During the development of RVO-ME, VEGF plays a key role in vascular permeability, resulting in the appearance of ME [11–13]. Therefore, anti-VEGF drugs have become the first-line treatment for ME, and have been found to be effective in improving vision [14]. However, in some cases, the inflammatory factors might also play crucial roles in the pathogenesis of RVO occurrence [15]. Anti-inflammatory drugs may be another treatment for RVO-ME, and DEX I was approved for treatment of ME associated with RVO. The platelet-to-lymphocyte ratio (PLR), which is an inexpensive marker calculated from routine complete blood count test, is a new biomarker that shows the existence of thrombosis and inflammation. PLR are elevated in RVO, suggesting that PLR may be a useful marker for RVO [16]. We performed this retrospective study to evaluate the effects of combination therapy using anti-VEGF drugs and steroids for ME in eyes with RVO.

In this real-world retrospective study, we found that anti-VEGF plus DEX I treatment improved BCVA, CRT, and retinal vessel density in patients with BRVO-ME and CRVO-ME, after an average of 3 injections. Previous studies have shown that intravitreal injection of anti-VEGF drugs (5.5 injections in 1 year) or DEX I can relieve RVO-ME [17,18]. Additionally, our findings indicated that after combination therapy RVO-ME patients had functional effects, and the curative effect peaked at 2 months after injection. Anatomically, the curative effect can occur at 1 month and last up to 12 months after treatment. Small increases in IOP that occur after combination therapy should be noted but can usually be managed with topical medication. Similarly, IOP increases were also found in another real-world study with DEX I treatments [17]. No glaucoma incisional surgeries were required during combination therapy treatment.
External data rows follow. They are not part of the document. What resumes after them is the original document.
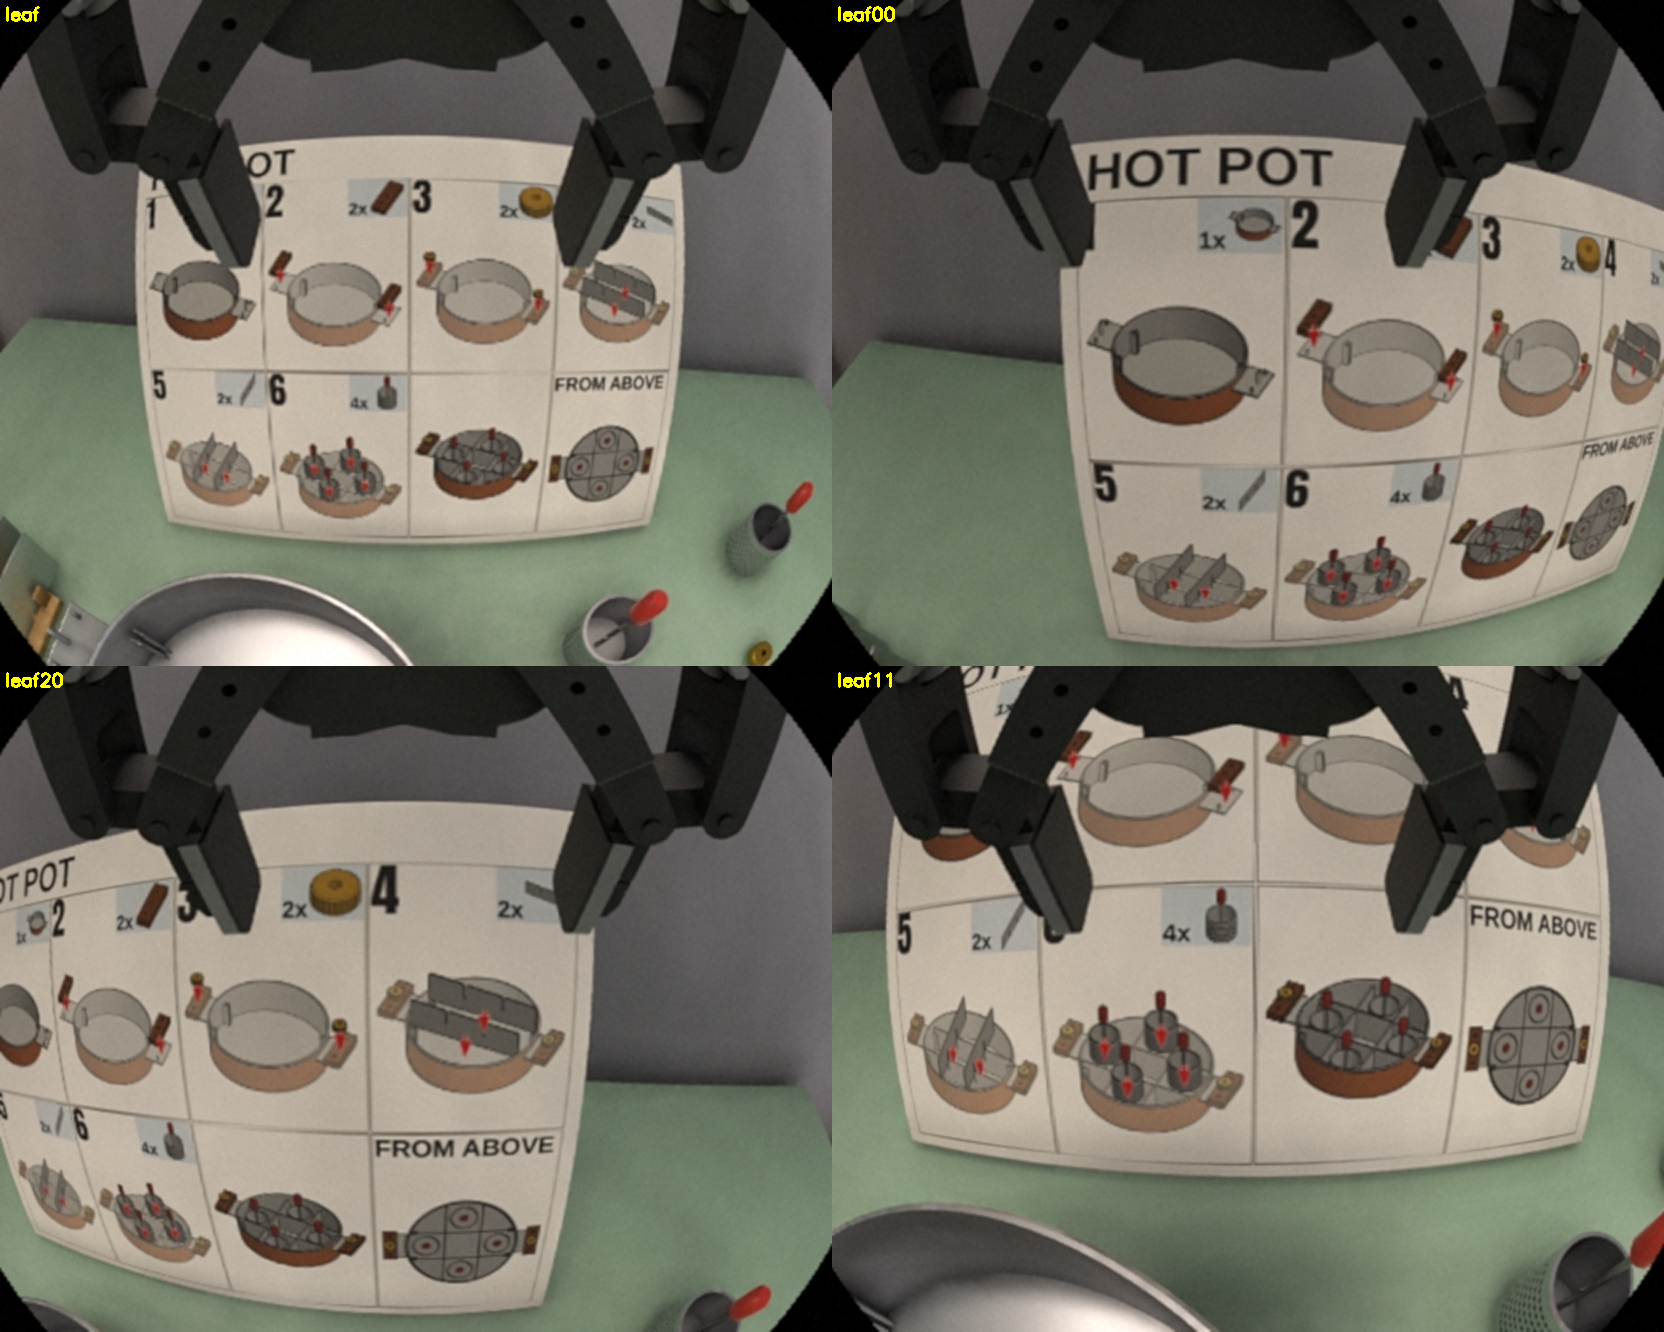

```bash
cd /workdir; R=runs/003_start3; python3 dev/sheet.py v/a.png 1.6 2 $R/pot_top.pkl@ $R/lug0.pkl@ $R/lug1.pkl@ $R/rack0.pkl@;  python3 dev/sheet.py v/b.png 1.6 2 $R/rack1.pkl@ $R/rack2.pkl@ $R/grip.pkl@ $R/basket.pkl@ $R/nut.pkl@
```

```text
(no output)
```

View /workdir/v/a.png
Patients with BRVO-ME had larger gains in BCVA and reduction in CRT over 12 months of follow-up, confirming the benefit of combination therapy. Recently, a prospective, observational, post-marketing surveillance study revealed that RVO-ME eyes administered a first DEX I acquired stable/improved BCVA tended to decrease after 2 months through 6 months of follow-up, but the decline was greater in the CRVO subgroup [17].
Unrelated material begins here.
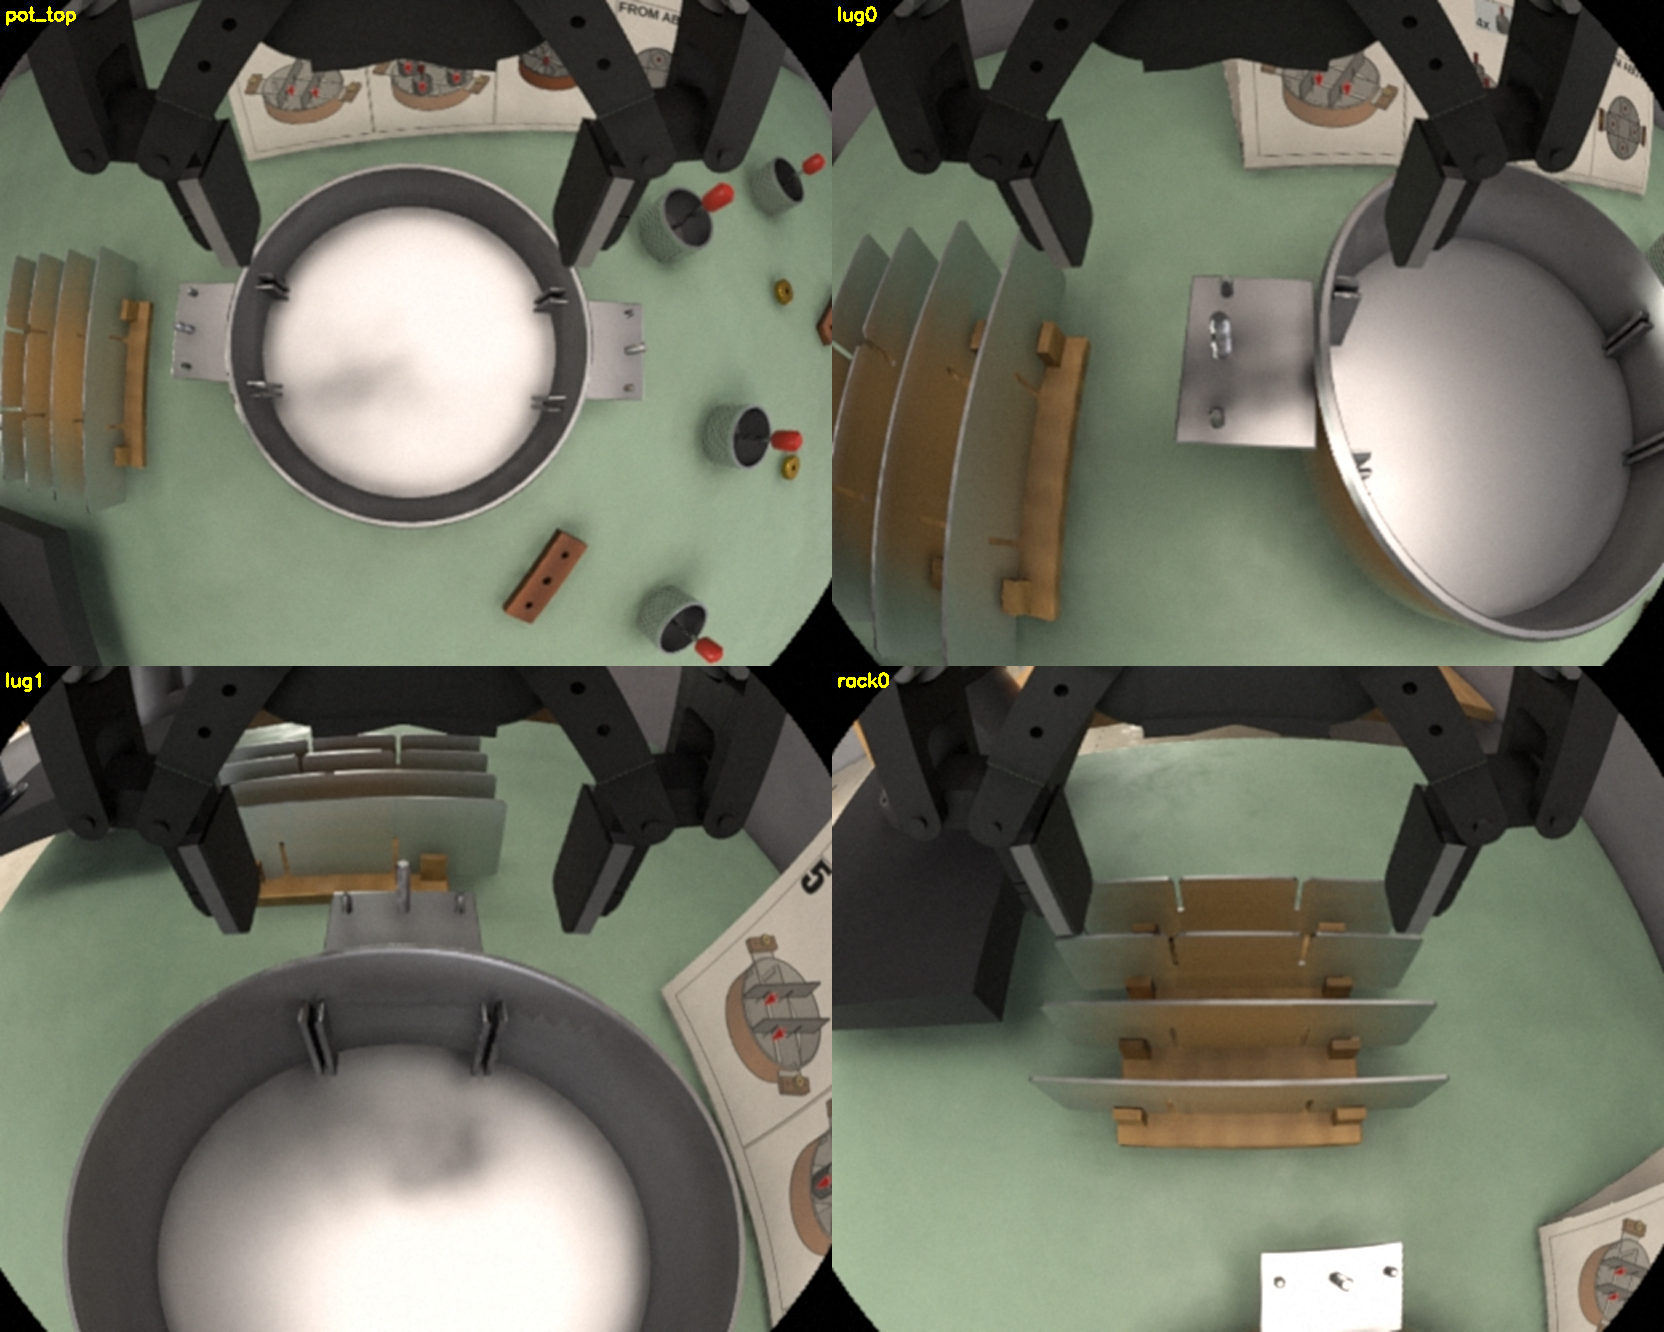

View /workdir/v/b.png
Notably, we also found that our combined therapy could improve the retinal VD including SCP, and DCP. To date, few reports have been published on the effects of this combination therapy on vessel density in eyes with RVO. Previously, both anti-VEGF and steroid monotherapy had statistically significant effects on the improvement of visual acuity and increased VD of the SCP as well as the DCP [19].

There were some limitations in our study. First, our study was a retrospective observational and auditing report on relatively small numbers without a comparator. Second, although we had acquired high-quality OCTA images, it was difficult to divide VD of parafoveal into different quadrants. Finally, our study provided “real-world” results and the evaluations were at the discretion of the treating physician and according to normal practice; thus, there was no standardization of assessments.

Conclusions

Taken together, the findings of the current study illustrate the multicenter real-world effects of combined therapy of anti-VEGF drugs and DEX I in eyes with RVO-ME, which is associated with good long-term BCVA, anatomical outcomes, and VD changes, and favorable safety profile with fewer intravitreal re-treatments.